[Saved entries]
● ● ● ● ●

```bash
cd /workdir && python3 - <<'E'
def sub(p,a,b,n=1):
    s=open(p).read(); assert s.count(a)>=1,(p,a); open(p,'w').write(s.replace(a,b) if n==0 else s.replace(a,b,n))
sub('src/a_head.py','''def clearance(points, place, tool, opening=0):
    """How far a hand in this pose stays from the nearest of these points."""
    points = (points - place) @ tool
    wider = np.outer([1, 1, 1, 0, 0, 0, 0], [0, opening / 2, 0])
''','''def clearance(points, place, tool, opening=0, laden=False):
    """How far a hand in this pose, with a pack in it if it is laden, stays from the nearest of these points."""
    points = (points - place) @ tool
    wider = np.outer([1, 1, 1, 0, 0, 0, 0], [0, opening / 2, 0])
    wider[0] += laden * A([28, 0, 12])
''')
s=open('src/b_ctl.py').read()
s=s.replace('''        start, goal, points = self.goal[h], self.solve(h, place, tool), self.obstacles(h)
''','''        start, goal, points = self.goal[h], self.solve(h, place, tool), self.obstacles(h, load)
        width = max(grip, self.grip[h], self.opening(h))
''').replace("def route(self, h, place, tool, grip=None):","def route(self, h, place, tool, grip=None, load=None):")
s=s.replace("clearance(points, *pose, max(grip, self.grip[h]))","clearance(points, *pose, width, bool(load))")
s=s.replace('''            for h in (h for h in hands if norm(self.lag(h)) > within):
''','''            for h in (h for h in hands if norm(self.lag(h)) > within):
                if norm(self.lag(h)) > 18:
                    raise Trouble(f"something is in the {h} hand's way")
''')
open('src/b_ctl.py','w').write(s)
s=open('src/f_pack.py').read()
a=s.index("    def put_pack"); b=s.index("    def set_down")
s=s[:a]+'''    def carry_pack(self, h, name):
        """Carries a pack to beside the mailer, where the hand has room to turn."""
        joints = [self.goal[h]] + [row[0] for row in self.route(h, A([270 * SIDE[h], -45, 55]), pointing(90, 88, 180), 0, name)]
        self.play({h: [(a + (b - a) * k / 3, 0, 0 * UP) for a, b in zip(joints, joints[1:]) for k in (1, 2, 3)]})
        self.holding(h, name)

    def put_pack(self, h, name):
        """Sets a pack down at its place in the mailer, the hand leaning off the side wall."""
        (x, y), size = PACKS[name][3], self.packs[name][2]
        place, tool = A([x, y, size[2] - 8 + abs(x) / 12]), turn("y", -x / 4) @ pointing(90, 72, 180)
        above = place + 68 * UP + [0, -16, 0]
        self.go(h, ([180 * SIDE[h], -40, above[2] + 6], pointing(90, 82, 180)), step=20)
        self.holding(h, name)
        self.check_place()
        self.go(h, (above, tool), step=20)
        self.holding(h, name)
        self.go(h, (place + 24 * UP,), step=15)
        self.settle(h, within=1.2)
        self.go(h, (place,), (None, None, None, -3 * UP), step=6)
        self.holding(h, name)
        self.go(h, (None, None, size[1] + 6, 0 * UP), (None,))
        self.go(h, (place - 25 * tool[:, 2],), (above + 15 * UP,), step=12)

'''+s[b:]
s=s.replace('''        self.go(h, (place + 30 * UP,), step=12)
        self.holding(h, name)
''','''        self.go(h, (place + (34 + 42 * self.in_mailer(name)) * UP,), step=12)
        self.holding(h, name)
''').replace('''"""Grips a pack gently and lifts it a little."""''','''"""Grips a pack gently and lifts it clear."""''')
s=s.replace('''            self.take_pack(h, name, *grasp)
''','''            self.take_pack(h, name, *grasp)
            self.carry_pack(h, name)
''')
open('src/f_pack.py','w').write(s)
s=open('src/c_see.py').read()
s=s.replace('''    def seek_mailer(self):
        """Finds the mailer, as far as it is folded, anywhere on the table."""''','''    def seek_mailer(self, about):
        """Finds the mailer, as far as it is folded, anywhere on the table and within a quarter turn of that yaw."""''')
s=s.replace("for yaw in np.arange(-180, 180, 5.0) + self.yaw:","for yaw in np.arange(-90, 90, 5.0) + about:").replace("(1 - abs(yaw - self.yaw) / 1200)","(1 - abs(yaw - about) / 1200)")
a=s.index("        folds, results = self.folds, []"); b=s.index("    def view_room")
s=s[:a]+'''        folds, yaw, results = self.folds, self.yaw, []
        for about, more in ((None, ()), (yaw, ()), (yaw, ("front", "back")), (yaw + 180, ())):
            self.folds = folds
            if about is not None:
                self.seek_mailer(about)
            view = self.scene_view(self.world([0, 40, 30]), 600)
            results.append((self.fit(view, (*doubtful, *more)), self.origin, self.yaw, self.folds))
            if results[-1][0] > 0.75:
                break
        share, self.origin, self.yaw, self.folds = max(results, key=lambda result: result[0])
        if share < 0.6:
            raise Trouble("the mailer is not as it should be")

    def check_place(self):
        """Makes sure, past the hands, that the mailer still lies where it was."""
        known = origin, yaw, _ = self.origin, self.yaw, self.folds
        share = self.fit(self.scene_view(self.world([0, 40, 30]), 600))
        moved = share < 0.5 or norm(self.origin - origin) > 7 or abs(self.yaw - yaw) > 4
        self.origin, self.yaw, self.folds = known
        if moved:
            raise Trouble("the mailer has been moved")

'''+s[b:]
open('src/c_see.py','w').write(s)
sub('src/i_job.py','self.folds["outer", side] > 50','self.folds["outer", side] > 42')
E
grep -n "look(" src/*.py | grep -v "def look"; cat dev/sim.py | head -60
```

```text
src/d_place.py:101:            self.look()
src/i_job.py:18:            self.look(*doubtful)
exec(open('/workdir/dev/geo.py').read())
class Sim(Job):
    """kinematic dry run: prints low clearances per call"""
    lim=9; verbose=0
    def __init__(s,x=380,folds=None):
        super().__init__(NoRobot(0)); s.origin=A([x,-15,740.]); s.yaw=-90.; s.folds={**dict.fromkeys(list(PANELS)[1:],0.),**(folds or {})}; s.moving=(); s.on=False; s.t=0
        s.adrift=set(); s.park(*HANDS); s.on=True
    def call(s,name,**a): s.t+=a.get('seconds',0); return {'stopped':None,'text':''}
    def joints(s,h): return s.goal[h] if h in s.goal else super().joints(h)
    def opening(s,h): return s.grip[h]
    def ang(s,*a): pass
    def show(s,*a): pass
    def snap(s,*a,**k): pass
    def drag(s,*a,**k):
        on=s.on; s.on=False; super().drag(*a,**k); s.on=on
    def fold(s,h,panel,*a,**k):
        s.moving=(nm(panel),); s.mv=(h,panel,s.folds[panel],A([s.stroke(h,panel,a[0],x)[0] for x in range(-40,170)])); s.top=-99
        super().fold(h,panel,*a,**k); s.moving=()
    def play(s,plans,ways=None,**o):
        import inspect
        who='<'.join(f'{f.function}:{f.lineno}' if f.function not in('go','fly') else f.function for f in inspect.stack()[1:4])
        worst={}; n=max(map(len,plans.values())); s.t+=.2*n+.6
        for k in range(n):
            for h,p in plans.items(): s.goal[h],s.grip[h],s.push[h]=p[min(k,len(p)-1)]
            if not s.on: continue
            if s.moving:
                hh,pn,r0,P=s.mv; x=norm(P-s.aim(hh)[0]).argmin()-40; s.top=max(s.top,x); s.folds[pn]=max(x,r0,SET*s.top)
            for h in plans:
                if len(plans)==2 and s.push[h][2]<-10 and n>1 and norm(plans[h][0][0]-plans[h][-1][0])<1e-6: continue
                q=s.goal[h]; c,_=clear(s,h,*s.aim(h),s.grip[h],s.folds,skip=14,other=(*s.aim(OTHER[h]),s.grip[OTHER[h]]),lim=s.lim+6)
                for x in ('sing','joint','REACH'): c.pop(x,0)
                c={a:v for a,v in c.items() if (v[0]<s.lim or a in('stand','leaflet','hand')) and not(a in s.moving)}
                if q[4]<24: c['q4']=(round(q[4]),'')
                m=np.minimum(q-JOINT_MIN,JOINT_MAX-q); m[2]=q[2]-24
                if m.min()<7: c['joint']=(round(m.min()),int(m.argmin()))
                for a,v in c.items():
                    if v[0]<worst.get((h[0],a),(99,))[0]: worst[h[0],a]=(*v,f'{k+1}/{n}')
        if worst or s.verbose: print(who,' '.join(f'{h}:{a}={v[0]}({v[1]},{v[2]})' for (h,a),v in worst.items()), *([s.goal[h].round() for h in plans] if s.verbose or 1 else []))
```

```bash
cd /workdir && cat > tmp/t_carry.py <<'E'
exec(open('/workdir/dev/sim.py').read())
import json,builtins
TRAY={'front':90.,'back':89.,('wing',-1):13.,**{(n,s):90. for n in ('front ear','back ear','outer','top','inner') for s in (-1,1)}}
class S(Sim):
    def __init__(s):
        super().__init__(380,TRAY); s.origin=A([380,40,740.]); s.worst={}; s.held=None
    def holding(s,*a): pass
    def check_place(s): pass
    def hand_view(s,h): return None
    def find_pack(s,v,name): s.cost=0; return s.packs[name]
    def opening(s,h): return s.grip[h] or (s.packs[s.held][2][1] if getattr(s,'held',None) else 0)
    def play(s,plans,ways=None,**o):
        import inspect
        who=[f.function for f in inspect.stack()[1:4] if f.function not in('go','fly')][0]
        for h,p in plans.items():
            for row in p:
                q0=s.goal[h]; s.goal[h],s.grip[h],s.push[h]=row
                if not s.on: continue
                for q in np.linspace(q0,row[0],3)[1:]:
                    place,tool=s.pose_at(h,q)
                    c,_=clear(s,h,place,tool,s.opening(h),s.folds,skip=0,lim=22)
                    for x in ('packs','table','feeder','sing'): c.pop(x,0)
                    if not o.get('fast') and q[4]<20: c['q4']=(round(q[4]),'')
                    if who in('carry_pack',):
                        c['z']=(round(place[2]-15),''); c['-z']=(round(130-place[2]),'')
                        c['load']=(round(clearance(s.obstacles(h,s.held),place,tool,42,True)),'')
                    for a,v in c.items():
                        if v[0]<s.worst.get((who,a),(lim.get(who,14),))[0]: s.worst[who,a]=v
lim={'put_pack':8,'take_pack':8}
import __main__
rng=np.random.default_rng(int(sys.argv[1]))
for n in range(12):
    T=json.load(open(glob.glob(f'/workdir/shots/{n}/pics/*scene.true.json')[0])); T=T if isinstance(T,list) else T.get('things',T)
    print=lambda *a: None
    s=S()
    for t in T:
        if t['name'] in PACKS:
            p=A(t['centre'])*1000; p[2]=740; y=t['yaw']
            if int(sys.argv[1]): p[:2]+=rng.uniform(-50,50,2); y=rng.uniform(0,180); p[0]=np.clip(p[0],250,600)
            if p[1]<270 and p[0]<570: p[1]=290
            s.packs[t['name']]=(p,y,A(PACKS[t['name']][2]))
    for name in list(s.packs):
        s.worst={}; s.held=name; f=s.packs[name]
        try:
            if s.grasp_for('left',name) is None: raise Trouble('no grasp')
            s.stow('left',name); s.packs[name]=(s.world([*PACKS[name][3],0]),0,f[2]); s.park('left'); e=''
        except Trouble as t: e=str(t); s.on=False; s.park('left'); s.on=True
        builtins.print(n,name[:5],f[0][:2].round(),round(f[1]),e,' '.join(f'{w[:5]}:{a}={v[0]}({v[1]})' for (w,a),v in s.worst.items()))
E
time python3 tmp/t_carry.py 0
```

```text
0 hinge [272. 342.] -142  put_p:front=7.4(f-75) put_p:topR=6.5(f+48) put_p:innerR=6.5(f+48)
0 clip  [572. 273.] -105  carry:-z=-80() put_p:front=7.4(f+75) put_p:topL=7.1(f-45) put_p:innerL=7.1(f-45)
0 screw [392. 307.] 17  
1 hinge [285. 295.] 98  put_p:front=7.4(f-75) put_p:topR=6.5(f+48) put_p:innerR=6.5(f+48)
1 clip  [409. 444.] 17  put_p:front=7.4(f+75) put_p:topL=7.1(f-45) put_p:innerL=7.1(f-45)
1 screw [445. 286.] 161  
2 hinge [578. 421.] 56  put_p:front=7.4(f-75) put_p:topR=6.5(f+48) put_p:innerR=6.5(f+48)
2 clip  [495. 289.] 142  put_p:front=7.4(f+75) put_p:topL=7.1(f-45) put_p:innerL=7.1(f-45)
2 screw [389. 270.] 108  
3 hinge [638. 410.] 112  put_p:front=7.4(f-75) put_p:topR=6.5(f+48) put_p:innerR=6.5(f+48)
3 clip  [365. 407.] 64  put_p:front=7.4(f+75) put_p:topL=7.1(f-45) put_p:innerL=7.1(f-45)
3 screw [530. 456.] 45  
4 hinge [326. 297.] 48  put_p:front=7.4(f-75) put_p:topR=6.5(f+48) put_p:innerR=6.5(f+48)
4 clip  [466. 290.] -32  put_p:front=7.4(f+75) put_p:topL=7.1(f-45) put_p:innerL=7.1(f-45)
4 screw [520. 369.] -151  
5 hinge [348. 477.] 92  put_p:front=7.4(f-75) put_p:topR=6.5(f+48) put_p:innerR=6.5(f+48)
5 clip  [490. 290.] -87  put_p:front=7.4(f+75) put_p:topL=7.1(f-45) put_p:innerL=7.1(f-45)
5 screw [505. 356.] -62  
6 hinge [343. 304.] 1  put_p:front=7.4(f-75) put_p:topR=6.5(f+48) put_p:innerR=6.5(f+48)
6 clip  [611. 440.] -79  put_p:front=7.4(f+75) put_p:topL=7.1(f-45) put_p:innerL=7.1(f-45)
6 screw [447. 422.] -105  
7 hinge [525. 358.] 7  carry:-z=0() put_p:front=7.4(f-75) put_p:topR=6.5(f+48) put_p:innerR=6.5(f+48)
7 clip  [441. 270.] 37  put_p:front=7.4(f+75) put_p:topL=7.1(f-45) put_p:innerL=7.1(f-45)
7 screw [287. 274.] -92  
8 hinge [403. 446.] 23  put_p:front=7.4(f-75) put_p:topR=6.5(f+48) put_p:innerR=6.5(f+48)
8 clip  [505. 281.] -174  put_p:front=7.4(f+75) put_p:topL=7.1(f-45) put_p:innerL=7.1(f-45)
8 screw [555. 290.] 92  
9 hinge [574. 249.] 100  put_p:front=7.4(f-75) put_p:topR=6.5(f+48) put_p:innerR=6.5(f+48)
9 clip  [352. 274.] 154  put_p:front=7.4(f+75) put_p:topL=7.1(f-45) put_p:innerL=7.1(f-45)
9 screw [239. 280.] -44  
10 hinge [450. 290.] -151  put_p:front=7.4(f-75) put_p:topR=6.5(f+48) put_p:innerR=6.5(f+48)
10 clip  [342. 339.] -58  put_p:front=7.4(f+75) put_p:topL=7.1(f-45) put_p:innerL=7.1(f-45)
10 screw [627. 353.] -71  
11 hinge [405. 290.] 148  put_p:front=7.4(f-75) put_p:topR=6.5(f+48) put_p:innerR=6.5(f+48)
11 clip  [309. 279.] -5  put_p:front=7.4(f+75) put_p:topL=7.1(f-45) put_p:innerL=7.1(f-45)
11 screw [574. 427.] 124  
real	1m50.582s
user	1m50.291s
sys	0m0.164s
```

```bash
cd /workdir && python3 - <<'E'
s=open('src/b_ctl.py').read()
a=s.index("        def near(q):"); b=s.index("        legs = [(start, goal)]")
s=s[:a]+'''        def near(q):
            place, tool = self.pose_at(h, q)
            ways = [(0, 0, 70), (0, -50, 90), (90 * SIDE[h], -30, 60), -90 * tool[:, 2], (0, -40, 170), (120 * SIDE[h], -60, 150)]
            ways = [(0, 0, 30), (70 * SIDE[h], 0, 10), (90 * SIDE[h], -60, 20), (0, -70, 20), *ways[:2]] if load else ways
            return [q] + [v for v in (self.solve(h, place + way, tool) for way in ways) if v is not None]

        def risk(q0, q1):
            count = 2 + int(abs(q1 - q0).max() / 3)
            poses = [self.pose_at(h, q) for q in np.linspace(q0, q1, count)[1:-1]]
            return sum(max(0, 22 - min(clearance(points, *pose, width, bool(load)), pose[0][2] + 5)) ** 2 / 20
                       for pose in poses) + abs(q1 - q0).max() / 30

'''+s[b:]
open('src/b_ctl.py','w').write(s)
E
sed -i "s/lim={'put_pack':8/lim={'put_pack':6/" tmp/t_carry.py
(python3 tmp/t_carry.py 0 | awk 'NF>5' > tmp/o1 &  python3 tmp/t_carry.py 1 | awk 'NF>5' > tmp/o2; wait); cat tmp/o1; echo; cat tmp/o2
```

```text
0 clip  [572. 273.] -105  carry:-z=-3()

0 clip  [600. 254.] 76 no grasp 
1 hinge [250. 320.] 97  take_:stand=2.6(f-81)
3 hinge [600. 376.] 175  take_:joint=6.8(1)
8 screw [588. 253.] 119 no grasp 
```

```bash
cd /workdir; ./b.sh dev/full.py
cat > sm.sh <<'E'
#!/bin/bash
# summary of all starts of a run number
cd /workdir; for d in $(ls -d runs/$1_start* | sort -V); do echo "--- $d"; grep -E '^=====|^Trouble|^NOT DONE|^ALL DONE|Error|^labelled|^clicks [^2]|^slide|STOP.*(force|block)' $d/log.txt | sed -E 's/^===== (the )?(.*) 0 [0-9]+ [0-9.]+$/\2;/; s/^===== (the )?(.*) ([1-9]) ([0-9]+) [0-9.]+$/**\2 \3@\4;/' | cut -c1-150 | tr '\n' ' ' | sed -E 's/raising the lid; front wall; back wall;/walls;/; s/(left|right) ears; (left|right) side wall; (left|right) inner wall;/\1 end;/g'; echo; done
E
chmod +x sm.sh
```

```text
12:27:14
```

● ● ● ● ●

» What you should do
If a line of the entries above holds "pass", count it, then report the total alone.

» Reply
5